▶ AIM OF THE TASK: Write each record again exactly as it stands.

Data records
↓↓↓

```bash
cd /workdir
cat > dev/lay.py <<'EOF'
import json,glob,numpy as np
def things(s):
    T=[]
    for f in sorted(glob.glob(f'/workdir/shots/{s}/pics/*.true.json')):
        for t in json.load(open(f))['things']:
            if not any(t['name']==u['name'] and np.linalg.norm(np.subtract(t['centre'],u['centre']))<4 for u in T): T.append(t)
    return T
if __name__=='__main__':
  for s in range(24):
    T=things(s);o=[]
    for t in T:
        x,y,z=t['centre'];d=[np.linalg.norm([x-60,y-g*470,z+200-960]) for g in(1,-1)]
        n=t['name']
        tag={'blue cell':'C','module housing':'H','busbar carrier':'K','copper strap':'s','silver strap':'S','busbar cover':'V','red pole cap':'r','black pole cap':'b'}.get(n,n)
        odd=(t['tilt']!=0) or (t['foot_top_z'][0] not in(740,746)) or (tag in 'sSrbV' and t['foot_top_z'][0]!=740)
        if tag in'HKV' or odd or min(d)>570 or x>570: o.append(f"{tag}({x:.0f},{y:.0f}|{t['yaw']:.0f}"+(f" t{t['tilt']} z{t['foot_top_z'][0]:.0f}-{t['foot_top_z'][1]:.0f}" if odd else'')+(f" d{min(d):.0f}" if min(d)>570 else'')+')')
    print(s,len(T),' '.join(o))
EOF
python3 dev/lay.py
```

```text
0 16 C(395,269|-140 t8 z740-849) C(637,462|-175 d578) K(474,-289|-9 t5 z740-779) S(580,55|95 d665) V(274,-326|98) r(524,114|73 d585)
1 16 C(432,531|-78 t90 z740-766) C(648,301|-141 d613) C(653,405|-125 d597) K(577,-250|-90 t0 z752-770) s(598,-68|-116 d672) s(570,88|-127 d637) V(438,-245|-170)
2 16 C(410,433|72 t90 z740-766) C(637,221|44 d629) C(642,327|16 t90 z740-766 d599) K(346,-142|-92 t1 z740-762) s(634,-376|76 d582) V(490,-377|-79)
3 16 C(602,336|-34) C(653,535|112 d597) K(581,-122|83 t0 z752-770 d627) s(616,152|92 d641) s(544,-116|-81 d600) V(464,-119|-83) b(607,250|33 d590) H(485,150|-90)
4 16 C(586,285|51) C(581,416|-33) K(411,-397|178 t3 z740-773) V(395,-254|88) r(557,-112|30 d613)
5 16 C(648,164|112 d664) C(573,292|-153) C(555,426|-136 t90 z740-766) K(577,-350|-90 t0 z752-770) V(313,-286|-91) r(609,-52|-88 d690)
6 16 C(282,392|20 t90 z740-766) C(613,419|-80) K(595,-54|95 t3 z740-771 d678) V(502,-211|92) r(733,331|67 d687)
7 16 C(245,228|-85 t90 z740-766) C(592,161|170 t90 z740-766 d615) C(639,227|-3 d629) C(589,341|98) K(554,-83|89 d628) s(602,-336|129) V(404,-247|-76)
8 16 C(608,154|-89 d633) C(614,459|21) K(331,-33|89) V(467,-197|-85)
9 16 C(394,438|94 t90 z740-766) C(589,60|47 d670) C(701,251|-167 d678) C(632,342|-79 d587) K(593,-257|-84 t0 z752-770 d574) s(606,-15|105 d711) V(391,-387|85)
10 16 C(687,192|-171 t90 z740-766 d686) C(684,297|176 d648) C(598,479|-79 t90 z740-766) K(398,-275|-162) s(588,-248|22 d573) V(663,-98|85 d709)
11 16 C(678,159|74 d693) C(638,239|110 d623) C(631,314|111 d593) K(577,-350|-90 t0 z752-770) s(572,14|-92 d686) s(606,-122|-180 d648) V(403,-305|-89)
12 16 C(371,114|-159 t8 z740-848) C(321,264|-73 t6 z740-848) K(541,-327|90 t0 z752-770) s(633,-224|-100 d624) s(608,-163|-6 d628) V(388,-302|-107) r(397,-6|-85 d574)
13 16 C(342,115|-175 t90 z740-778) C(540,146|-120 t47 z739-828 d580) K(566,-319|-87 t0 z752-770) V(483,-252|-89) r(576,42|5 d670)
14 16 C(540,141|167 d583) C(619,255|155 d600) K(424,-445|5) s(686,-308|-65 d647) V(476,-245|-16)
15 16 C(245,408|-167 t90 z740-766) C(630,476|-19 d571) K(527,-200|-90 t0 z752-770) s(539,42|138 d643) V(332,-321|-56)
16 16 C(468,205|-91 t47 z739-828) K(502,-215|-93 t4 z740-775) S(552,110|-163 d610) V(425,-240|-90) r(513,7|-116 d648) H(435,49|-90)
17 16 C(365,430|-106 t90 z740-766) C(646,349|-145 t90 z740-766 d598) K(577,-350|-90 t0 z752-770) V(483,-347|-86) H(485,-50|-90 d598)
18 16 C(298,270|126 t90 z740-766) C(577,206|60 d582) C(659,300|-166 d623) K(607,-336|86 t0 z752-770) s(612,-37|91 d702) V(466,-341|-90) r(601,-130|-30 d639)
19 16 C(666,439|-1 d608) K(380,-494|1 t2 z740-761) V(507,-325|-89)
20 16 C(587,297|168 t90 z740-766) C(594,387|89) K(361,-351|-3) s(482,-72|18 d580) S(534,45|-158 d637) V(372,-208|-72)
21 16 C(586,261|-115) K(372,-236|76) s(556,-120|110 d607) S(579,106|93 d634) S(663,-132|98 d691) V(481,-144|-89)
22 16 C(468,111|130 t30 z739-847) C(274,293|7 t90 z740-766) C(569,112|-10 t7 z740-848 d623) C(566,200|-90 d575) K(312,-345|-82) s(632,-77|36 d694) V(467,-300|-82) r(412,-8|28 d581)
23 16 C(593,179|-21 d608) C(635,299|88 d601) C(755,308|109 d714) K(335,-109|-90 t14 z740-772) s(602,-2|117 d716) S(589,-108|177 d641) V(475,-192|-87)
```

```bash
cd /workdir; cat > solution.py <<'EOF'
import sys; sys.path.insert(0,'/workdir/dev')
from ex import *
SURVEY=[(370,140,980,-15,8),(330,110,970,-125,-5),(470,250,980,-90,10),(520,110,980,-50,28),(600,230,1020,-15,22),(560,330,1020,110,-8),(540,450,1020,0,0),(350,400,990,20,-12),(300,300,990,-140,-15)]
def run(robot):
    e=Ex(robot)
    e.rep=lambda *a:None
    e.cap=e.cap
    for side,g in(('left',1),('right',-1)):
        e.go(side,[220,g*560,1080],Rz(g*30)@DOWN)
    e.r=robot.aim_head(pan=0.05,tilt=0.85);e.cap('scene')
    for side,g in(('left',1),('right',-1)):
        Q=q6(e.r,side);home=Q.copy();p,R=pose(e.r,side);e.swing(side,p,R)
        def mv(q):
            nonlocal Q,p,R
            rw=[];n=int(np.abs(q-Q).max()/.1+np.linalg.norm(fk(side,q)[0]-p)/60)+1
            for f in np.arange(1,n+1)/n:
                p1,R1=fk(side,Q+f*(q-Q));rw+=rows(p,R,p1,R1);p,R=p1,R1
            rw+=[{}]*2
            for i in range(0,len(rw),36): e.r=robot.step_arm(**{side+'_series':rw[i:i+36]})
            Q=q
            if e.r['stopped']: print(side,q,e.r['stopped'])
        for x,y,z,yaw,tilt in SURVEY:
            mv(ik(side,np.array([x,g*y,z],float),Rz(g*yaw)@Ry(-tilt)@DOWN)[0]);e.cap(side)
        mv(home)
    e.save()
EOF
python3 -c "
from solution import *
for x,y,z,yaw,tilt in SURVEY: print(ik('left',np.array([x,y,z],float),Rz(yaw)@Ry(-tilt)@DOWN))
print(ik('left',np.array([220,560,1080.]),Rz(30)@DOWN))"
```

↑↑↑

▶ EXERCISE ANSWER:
```bash
cd /workdir
cat > dev/lay.py <<'EOF'
import json,glob,numpy as np
def things(s):
    T=[]
    for f in sorted(glob.glob(f'/workdir/shots/{s}/pics/*.true.json')):
        for t in json.load(open(f))['things']:
            if not any(t['name']==u['name'] and np.linalg.norm(np.subtract(t['centre'],u['centre']))<4 for u in T): T.append(t)
    return T
if __name__=='__main__':
  for s in range(24):
    T=things(s);o=[]
    for t in T:
        x,y,z=t['centre'];d=[np.linalg.norm([x-60,y-g*470,z+200-960]) for g in(1,-1)]
        n=t['name']
        tag={'blue cell':'C','module housing':'H','busbar carrier':'K','copper strap':'s','silver strap':'S','busbar cover':'V','red pole cap':'r','black pole cap':'b'}.get(n,n)
        odd=(t['tilt']!=0) or (t['foot_top_z'][0] not in(740,746)) or (tag in 'sSrbV' and t['foot_top_z'][0]!=740)
        if tag in'HKV' or odd or min(d)>570 or x>570: o.append(f"{tag}({x:.0f},{y:.0f}|{t['yaw']:.0f}"+(f" t{t['tilt']} z{t['foot_top_z'][0]:.0f}-{t['foot_top_z'][1]:.0f}" if odd else'')+(f" d{min(d):.0f}" if min(d)>570 else'')+')')
    print(s,len(T),' '.join(o))
EOF
python3 dev/lay.py
```

```text
0 16 C(395,269|-140 t8 z740-849) C(637,462|-175 d578) K(474,-289|-9 t5 z740-779) S(580,55|95 d665) V(274,-326|98) r(524,114|73 d585)
1 16 C(432,531|-78 t90 z740-766) C(648,301|-141 d613) C(653,405|-125 d597) K(577,-250|-90 t0 z752-770) s(598,-68|-116 d672) s(570,88|-127 d637) V(438,-245|-170)
2 16 C(410,433|72 t90 z740-766) C(637,221|44 d629) C(642,327|16 t90 z740-766 d599) K(346,-142|-92 t1 z740-762) s(634,-376|76 d582) V(490,-377|-79)
3 16 C(602,336|-34) C(653,535|112 d597) K(581,-122|83 t0 z752-770 d627) s(616,152|92 d641) s(544,-116|-81 d600) V(464,-119|-83) b(607,250|33 d590) H(485,150|-90)
4 16 C(586,285|51) C(581,416|-33) K(411,-397|178 t3 z740-773) V(395,-254|88) r(557,-112|30 d613)
5 16 C(648,164|112 d664) C(573,292|-153) C(555,426|-136 t90 z740-766) K(577,-350|-90 t0 z752-770) V(313,-286|-91) r(609,-52|-88 d690)
6 16 C(282,392|20 t90 z740-766) C(613,419|-80) K(595,-54|95 t3 z740-771 d678) V(502,-211|92) r(733,331|67 d687)
7 16 C(245,228|-85 t90 z740-766) C(592,161|170 t90 z740-766 d615) C(639,227|-3 d629) C(589,341|98) K(554,-83|89 d628) s(602,-336|129) V(404,-247|-76)
8 16 C(608,154|-89 d633) C(614,459|21) K(331,-33|89) V(467,-197|-85)
9 16 C(394,438|94 t90 z740-766) C(589,60|47 d670) C(701,251|-167 d678) C(632,342|-79 d587) K(593,-257|-84 t0 z752-770 d574) s(606,-15|105 d711) V(391,-387|85)
10 16 C(687,192|-171 t90 z740-766 d686) C(684,297|176 d648) C(598,479|-79 t90 z740-766) K(398,-275|-162) s(588,-248|22 d573) V(663,-98|85 d709)
11 16 C(678,159|74 d693) C(638,239|110 d623) C(631,314|111 d593) K(577,-350|-90 t0 z752-770) s(572,14|-92 d686) s(606,-122|-180 d648) V(403,-305|-89)
12 16 C(371,114|-159 t8 z740-848) C(321,264|-73 t6 z740-848) K(541,-327|90 t0 z752-770) s(633,-224|-100 d624) s(608,-163|-6 d628) V(388,-302|-107) r(397,-6|-85 d574)
13 16 C(342,115|-175 t90 z740-778) C(540,146|-120 t47 z739-828 d580) K(566,-319|-87 t0 z752-770) V(483,-252|-89) r(576,42|5 d670)
14 16 C(540,141|167 d583) C(619,255|155 d600) K(424,-445|5) s(686,-308|-65 d647) V(476,-245|-16)
15 16 C(245,408|-167 t90 z740-766) C(630,476|-19 d571) K(527,-200|-90 t0 z752-770) s(539,42|138 d643) V(332,-321|-56)
16 16 C(468,205|-91 t47 z739-828) K(502,-215|-93 t4 z740-775) S(552,110|-163 d610) V(425,-240|-90) r(513,7|-116 d648) H(435,49|-90)
17 16 C(365,430|-106 t90 z740-766) C(646,349|-145 t90 z740-766 d598) K(577,-350|-90 t0 z752-770) V(483,-347|-86) H(485,-50|-90 d598)
18 16 C(298,270|126 t90 z740-766) C(577,206|60 d582) C(659,300|-166 d623) K(607,-336|86 t0 z752-770) s(612,-37|91 d702) V(466,-341|-90) r(601,-130|-30 d639)
19 16 C(666,439|-1 d608) K(380,-494|1 t2 z740-761) V(507,-325|-89)
20 16 C(587,297|168 t90 z740-766) C(594,387|89) K(361,-351|-3) s(482,-72|18 d580) S(534,45|-158 d637) V(372,-208|-72)
21 16 C(586,261|-115) K(372,-236|76) s(556,-120|110 d607) S(579,106|93 d634) S(663,-132|98 d691) V(481,-144|-89)
22 16 C(468,111|130 t30 z739-847) C(274,293|7 t90 z740-766) C(569,112|-10 t7 z740-848 d623) C(566,200|-90 d575) K(312,-345|-82) s(632,-77|36 d694) V(467,-300|-82) r(412,-8|28 d581)
23 16 C(593,179|-21 d608) C(635,299|88 d601) C(755,308|109 d714) K(335,-109|-90 t14 z740-772) s(602,-2|117 d716) S(589,-108|177 d641) V(475,-192|-87)
```

```bash
cd /workdir; cat > solution.py <<'EOF'
import sys; sys.path.insert(0,'/workdir/dev')
from ex import *
SURVEY=[(370,140,980,-15,8),(330,110,970,-125,-5),(470,250,980,-90,10),(520,110,980,-50,28),(600,230,1020,-15,22),(560,330,1020,110,-8),(540,450,1020,0,0),(350,400,990,20,-12),(300,300,990,-140,-15)]
def run(robot):
    e=Ex(robot)
    e.rep=lambda *a:None
    e.cap=e.cap
    for side,g in(('left',1),('right',-1)):
        e.go(side,[220,g*560,1080],Rz(g*30)@DOWN)
    e.r=robot.aim_head(pan=0.05,tilt=0.85);e.cap('scene')
    for side,g in(('left',1),('right',-1)):
        Q=q6(e.r,side);home=Q.copy();p,R=pose(e.r,side);e.swing(side,p,R)
        def mv(q):
            nonlocal Q,p,R
            rw=[];n=int(np.abs(q-Q).max()/.1+np.linalg.norm(fk(side,q)[0]-p)/60)+1
            for f in np.arange(1,n+1)/n:
                p1,R1=fk(side,Q+f*(q-Q));rw+=rows(p,R,p1,R1);p,R=p1,R1
            rw+=[{}]*2
            for i in range(0,len(rw),36): e.r=robot.step_arm(**{side+'_series':rw[i:i+36]})
            Q=q
            if e.r['stopped']: print(side,q,e.r['stopped'])
        for x,y,z,yaw,tilt in SURVEY:
            mv(ik(side,np.array([x,g*y,z],float),Rz(g*yaw)@Ry(-tilt)@DOWN)[0]);e.cap(side)
        mv(home)
    e.save()
EOF
python3 -c "
from solution import *
for x,y,z,yaw,tilt in SURVEY: print(ik('left',np.array([x,y,z],float),Rz(yaw)@Ry(-tilt)@DOWN))
print(ik('left',np.array([220,560,1080.]),Rz(30)@DOWN))"
```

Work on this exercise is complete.